>>>>> "Sigbjorn" == Sigbjorn Finne <[EMAIL PROTECTED]> writes:
Sigbjorn> Hi,
Sigbjorn> you don't say what version you're using, but I'm guessing
Sigbjorn> it's 3.01. There'a a couple of patches that should fix
Sigbjorn> the problem of cross-module scc inlinings for 3.01 -
Sigbjorn> appended at the end.
Sigbjorn> Pls let us know if this doesn't fix things.
Sigbjorn> --Sigbjorn
Thanks your patch worked great. Now, I've got lots of numbers to look
at which should keep me quiet for a bit, except for the following
ObBugs (all from ghc-3.01 on solaris):
ObBug1
------
gmake install can't remove the existing ghc symbolic link before
re-creating.
ObBug2
------
I want to run gmake install (necessary with the library
re-organisations!). I get the following error:
[keving@holly] kgbuild [52] make uninstall
/bin/sh: syntax error at line 1: `;' unexpected
make: *** [uninstall] Error 2
[keving@holly] kgbuild [53]
If I run gmake -d uninstall I am little wiser:
[keving@holly] kgbuild [55] gmake -d uninstall
GNU Make version 3.72.1, by Richard Stallman and Roland McGrath.

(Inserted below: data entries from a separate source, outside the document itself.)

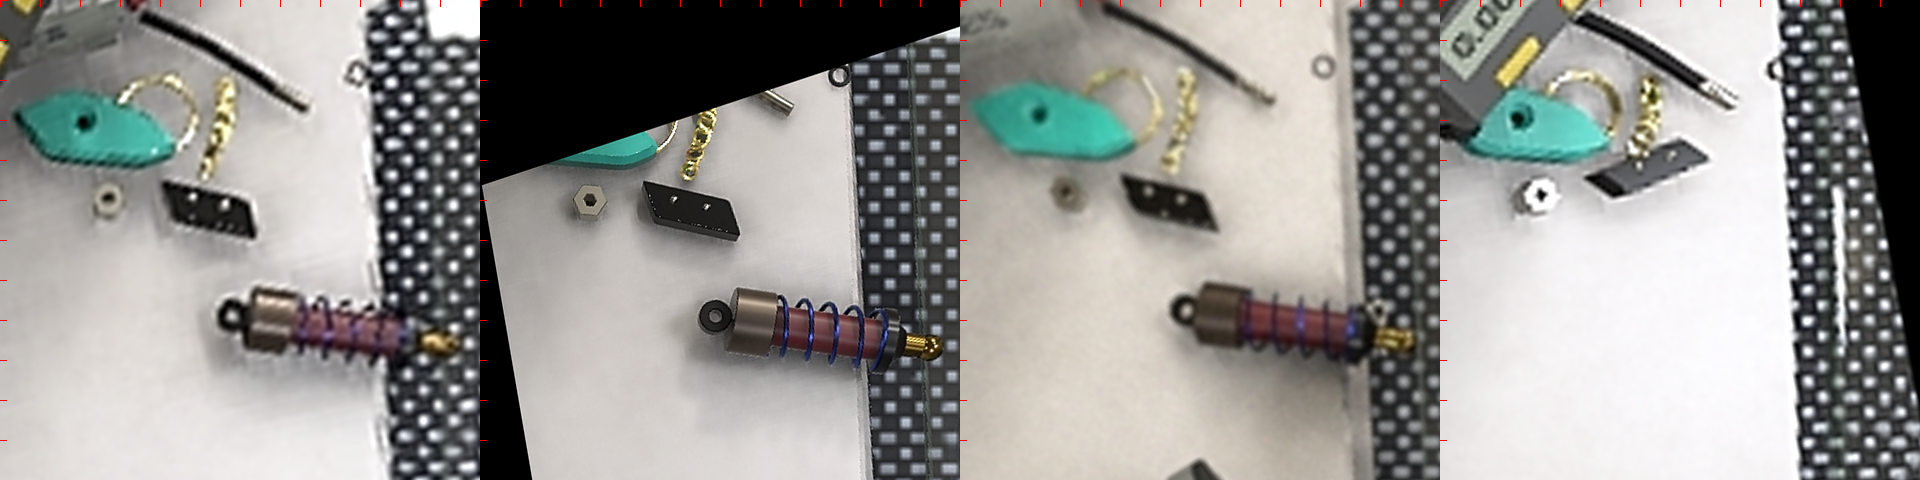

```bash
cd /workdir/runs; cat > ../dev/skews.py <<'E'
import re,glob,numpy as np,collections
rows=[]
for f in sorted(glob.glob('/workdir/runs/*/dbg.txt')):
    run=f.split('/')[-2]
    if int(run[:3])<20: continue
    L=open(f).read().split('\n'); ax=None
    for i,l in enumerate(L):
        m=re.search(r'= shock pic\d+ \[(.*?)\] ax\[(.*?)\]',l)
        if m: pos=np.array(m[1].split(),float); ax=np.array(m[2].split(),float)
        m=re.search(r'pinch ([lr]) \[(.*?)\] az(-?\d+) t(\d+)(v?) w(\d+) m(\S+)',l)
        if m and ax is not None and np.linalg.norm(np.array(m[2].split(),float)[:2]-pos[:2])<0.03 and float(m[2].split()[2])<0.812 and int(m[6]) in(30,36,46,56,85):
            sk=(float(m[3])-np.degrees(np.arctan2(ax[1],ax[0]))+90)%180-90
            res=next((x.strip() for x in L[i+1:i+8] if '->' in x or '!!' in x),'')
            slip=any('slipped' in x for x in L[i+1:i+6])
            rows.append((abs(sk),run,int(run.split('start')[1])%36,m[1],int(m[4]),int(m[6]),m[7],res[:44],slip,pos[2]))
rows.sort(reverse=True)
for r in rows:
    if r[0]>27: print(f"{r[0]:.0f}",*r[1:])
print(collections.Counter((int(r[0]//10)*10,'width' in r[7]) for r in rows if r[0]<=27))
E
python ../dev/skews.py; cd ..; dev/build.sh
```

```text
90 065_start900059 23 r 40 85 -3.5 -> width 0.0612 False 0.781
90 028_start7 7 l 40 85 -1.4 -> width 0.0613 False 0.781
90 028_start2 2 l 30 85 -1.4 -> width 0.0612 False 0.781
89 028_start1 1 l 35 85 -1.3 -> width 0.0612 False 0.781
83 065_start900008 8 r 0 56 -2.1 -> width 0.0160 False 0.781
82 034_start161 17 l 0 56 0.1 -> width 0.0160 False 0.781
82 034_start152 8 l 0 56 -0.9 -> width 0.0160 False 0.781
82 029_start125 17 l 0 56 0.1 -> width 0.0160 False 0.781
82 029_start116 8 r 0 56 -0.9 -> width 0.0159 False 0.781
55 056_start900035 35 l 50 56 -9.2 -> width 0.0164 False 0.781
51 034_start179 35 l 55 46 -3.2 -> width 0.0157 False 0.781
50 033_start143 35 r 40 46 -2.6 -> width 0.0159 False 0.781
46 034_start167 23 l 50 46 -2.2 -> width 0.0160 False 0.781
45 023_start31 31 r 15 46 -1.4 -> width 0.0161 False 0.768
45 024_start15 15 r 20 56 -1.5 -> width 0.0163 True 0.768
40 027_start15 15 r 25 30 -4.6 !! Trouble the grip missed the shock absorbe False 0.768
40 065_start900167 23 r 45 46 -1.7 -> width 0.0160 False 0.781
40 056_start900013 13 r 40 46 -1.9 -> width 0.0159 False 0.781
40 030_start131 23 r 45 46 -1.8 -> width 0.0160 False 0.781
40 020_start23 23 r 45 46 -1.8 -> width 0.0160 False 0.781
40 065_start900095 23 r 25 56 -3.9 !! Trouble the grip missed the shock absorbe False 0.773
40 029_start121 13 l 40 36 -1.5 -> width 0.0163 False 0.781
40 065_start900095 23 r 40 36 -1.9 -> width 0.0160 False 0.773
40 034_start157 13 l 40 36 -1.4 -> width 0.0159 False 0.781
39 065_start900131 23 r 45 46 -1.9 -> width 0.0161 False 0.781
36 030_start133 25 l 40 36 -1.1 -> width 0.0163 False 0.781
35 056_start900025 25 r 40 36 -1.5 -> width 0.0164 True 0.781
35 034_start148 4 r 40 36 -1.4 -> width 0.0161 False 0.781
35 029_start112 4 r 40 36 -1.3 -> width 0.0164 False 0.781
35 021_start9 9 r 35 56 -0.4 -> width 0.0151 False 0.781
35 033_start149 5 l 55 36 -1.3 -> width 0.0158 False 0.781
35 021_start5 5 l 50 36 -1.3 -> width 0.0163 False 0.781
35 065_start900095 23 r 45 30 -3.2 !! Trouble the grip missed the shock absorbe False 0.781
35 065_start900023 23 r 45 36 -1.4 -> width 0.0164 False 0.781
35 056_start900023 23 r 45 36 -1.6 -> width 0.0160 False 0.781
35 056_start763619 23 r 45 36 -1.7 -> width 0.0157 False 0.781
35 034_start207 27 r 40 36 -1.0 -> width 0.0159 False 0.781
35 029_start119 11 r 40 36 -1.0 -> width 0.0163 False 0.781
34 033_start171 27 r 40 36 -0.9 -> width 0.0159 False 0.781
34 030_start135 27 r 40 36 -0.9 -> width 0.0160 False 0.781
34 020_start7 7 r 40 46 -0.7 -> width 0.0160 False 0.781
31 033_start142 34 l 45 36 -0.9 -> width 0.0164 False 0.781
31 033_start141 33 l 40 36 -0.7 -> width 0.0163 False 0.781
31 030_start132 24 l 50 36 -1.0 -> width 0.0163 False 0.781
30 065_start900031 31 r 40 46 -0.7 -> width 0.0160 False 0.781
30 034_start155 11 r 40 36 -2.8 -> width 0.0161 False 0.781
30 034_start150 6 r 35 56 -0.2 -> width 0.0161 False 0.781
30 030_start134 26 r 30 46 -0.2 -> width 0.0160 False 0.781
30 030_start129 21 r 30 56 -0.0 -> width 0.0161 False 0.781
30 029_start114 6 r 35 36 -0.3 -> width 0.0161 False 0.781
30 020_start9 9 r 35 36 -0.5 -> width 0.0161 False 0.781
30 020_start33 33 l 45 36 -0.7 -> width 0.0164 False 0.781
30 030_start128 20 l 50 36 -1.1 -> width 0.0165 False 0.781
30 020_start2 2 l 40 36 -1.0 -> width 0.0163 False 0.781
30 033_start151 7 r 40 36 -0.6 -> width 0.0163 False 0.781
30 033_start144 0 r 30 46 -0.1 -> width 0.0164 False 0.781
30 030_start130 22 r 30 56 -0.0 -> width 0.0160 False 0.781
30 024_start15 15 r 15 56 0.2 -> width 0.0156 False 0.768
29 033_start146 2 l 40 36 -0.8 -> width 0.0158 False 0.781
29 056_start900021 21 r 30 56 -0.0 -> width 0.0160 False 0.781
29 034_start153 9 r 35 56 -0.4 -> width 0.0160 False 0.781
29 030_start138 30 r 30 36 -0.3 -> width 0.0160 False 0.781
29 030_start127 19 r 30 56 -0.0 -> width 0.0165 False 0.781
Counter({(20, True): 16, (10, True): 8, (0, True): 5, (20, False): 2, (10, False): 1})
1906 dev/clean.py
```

Copyright (C) 1988, 89, 90, 91, 92, 93, 94 Free Software Foundation, Inc.
This is free software; see the source for copying conditions.
There is NO warranty; not even for MERCHANTABILITY or FITNESS FOR A
PARTICULAR PURPOSE.
Reading makefiles...
Reading makefile `Makefile'...
Reading makefile `mk/boilerplate.mk' (search path) (no ~ expansion)...
Reading makefile `mk/config.mk' (search path) (no ~ expansion)...
Reading makefile `mk/paths.mk' (search path) (no ~ expansion)...
Reading makefile `mk/opts.mk' (search path) (no ~ expansion)...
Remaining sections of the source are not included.